Врач ушел. А Карасик с любопытством стал рассматривать свои собственные ладони. Странно, до этого Федя никогда не смотрел на свои руки с таким интересом. Ну руки и руки! А тут… Вот можно так собрать пальцы вместе, а можно вот так растопырить их во все стороны или соединить в щепоть. Какие они послушные — пальцы, как маленькие человечки. Даже можно и так сделать. Федя сунул большой палец между указательным и средним и поднес образовавшуюся фигуру себе под нос. Засмеялся тихо.
Нет, это удивительное у человека — руки! Пожалуй, ни один изобретатель не сможет изобрести такой машины, чтобы по сложности работ, которые могут делать руки, могла она с ними равняться. Карасик крепко сжимает пальцы в кулак, мускулы на руке становятся твердыми, и сама рука, чуть согнутая в локте, похожа теперь на те шатуны, которые крутят коленчатый вал в машинном отделении парохода «Чайковский». Федя переводит взгляд на кулак. Какой он еще маленький! И вдруг Карасику кажется, что кулак стремительно летит в его глаза, становится громадным… Федя отводит голову в сторону, настолько живо снова представляется ему недавнее. Он смотрит на дверь каюты, сдвинул хмуро брови. Но вот брови его раздвигаются. Это опять входит тетя Поля.
— Письмо тут тебе, — говорит она. — Солдат передал. — И вынимает из кармана кофты треугольником сложенное письмо.
Федя знает, что во время войны солдаты присылали с фронта домой вот такие треугольники, потому что — какие тогда конверты! Федин отец до сих пор хранит в комоде связанные веревочкой вот такие треугольники. Это письма от его товарищей, и тех, которые потом погибли, и тех, кто остался жив. Отец очень бережет эти письма и иногда перечитывает их. Наверное, ему кажется, что он разговаривает со своими друзьями.

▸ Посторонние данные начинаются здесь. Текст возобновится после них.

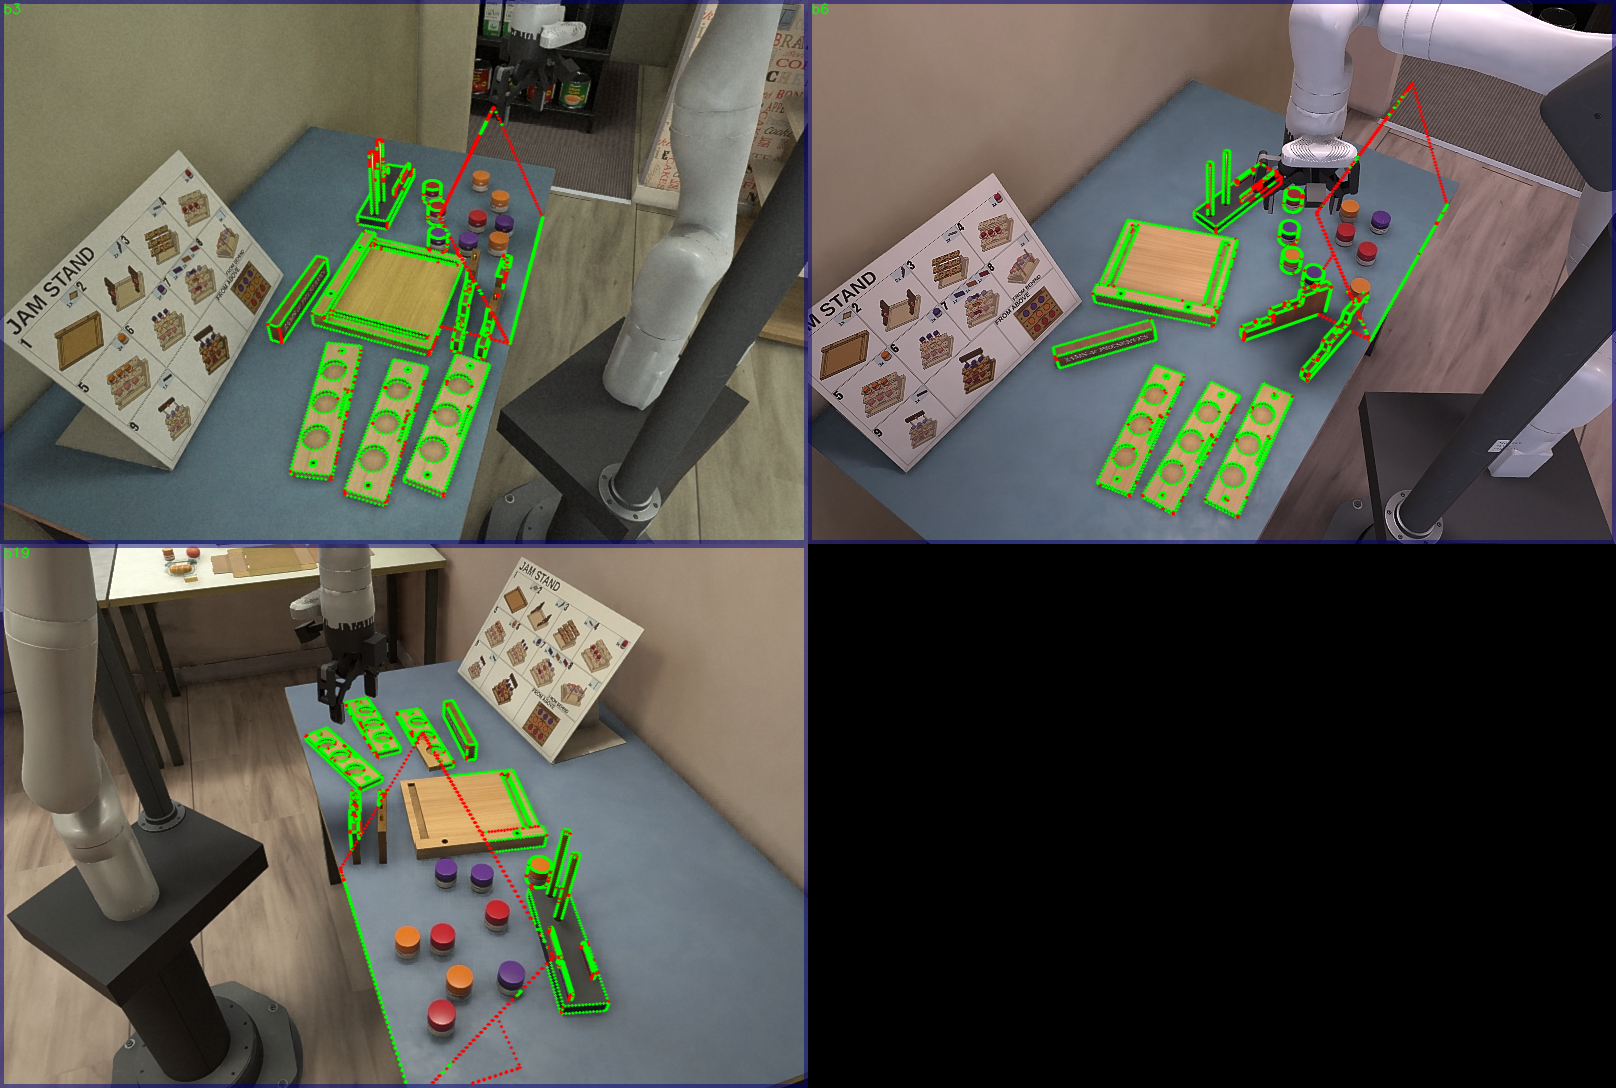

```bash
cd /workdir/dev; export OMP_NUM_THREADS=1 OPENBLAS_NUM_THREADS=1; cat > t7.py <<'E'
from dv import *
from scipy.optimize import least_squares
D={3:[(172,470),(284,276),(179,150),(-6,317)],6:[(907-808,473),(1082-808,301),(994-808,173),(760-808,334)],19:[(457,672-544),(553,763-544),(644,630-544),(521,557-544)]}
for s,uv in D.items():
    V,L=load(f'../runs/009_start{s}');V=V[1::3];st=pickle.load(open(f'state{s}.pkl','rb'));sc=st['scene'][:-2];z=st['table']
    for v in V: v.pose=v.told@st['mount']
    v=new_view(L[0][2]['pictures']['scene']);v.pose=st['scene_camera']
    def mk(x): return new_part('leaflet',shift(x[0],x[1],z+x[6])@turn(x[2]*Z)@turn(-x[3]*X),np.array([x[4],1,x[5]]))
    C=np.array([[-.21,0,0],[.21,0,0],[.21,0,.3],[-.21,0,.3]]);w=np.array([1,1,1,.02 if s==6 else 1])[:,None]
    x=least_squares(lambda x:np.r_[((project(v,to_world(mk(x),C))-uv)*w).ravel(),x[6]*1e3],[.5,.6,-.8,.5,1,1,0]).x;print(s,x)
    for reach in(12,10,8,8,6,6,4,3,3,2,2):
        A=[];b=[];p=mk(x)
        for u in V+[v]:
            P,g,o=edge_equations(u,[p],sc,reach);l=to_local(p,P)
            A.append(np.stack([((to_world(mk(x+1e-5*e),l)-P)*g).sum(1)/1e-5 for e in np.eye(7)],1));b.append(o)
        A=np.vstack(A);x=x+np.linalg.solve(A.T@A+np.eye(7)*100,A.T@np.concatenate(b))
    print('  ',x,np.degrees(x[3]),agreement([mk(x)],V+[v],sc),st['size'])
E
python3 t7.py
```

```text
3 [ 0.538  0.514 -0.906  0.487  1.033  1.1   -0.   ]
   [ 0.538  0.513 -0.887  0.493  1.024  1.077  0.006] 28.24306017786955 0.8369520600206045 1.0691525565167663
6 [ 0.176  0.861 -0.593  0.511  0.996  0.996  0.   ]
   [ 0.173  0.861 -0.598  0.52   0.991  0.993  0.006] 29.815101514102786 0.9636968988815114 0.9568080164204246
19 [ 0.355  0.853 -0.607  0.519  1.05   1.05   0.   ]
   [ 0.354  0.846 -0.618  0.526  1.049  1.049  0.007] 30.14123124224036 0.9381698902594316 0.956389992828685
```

Теперь и Федя получил солдатское письмо-треугольник!
Карасик раскрывает треугольник и читает:
«Здравствуй, Федя! Очень жаль, что не могу я с тобой продолжить поездку до Горького. Пришлось задержаться из-за Циклопа. Мы с матросом все-таки изловили его. А теперь я должен, по всем правилам, сдать его в районное отделение милиции. Всыплют ему по первое число, и не только за хулиганские действия, но и за воровство. Оказывается, обворовал он одну женщину на пароходе. Потому и прыгнул в воду.